1. Fucked Up – David Comes to Life
It’s not only been fashionable, but really fairly appropriate to pronounce the death of punk. Be it in 1980, after the death of Kurt Cobain, or even simultaneously at the same time it was born. I’d certainly abandoned hope that anything would ever match the gut-level ferocity and passion of The Stooges or The Clash. And I certainly didn’t think that if it ever were gloriously reborn, it would be by a pack of Canadians. However, on first hearing David Comes to Life, I felt so relieved to be wrong. Fucked Up’s Pink Eyes legitimizes the use of Hardcore Vox the way pretty much no one has before, and the rest of the band plug themselves in t
o his pure sound-and-fury and fire away for 78 of the most thrilling minutes I’ve heard in so long. Hearing David finally makes me feel what it must have been like to those disenchanted kids back in 1976 the first time they laid a needle on Ramones. There’s a concept here about death-and-rebirth, the pain of lost loves and other bushwa, but it’s largely irrelevant with tunes this good and energy this potent that doesn’t dilute or wane over the album’s not inconsiderable running time. It’s the sort of record that you don’t know how badly you needed it until it actually shows up. Buy it, treasure it, sacrifice your speakers to it.
Honorable Mentions
Danger Mouse & Daniele Luppi – Rome
Bon Iver – Bon Iver, Bon Iver
The Vaccines – What Did You Expect From The Vaccines?

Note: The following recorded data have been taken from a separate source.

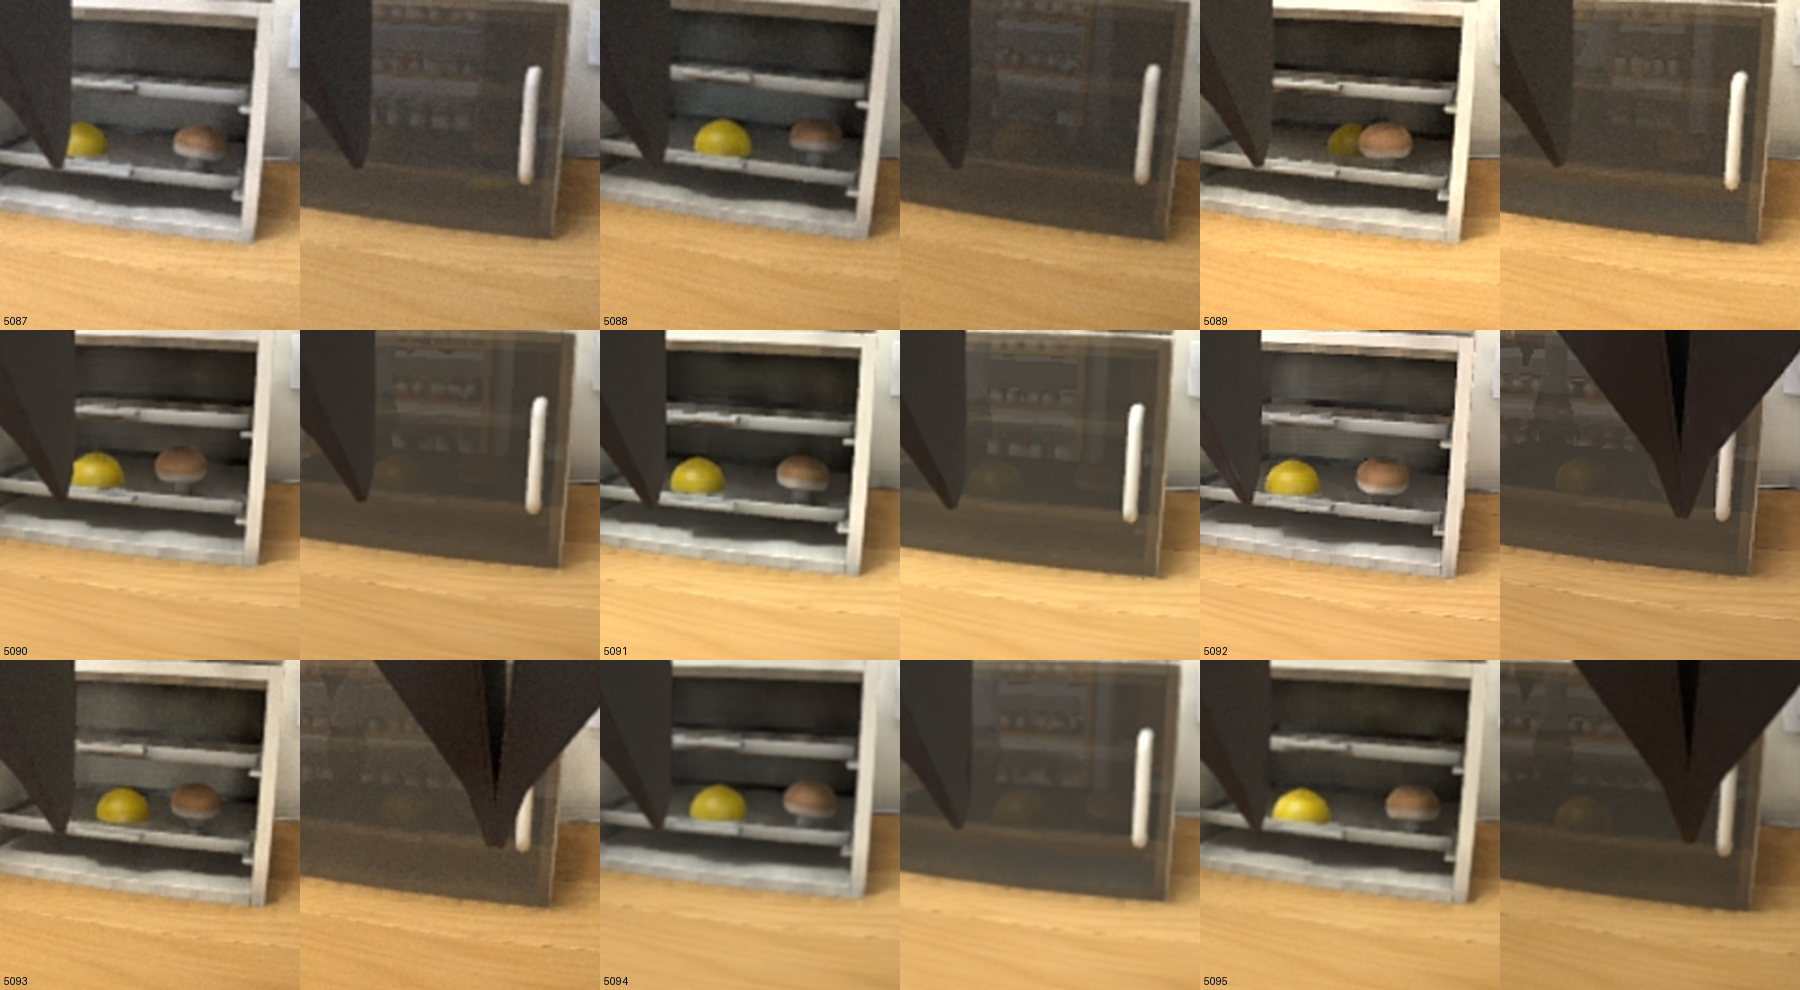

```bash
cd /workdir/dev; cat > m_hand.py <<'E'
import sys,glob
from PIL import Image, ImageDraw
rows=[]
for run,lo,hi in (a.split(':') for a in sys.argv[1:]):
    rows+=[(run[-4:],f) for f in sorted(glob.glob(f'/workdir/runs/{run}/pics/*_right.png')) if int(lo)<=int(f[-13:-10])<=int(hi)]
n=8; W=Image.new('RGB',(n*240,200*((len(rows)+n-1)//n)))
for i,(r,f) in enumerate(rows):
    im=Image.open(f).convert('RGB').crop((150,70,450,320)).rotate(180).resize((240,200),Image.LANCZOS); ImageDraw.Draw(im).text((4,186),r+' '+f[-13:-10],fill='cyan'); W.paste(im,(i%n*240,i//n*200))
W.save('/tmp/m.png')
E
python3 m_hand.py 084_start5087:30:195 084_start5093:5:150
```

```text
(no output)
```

I work in a store that sells cds, so I was totally expecting a list of stuff I’ve heard already, but that wasn’t the case at all, I’m going to check some of this stuff out.
Warning Comment
I was not familiar with any of these except Bon Iver and the Vaccines. However, I love the M83 one and I have high hopes for the others! Thanks for sharing. It’s good to find new music. I love this 80s electro revival thing that seems to be happening in the last few years.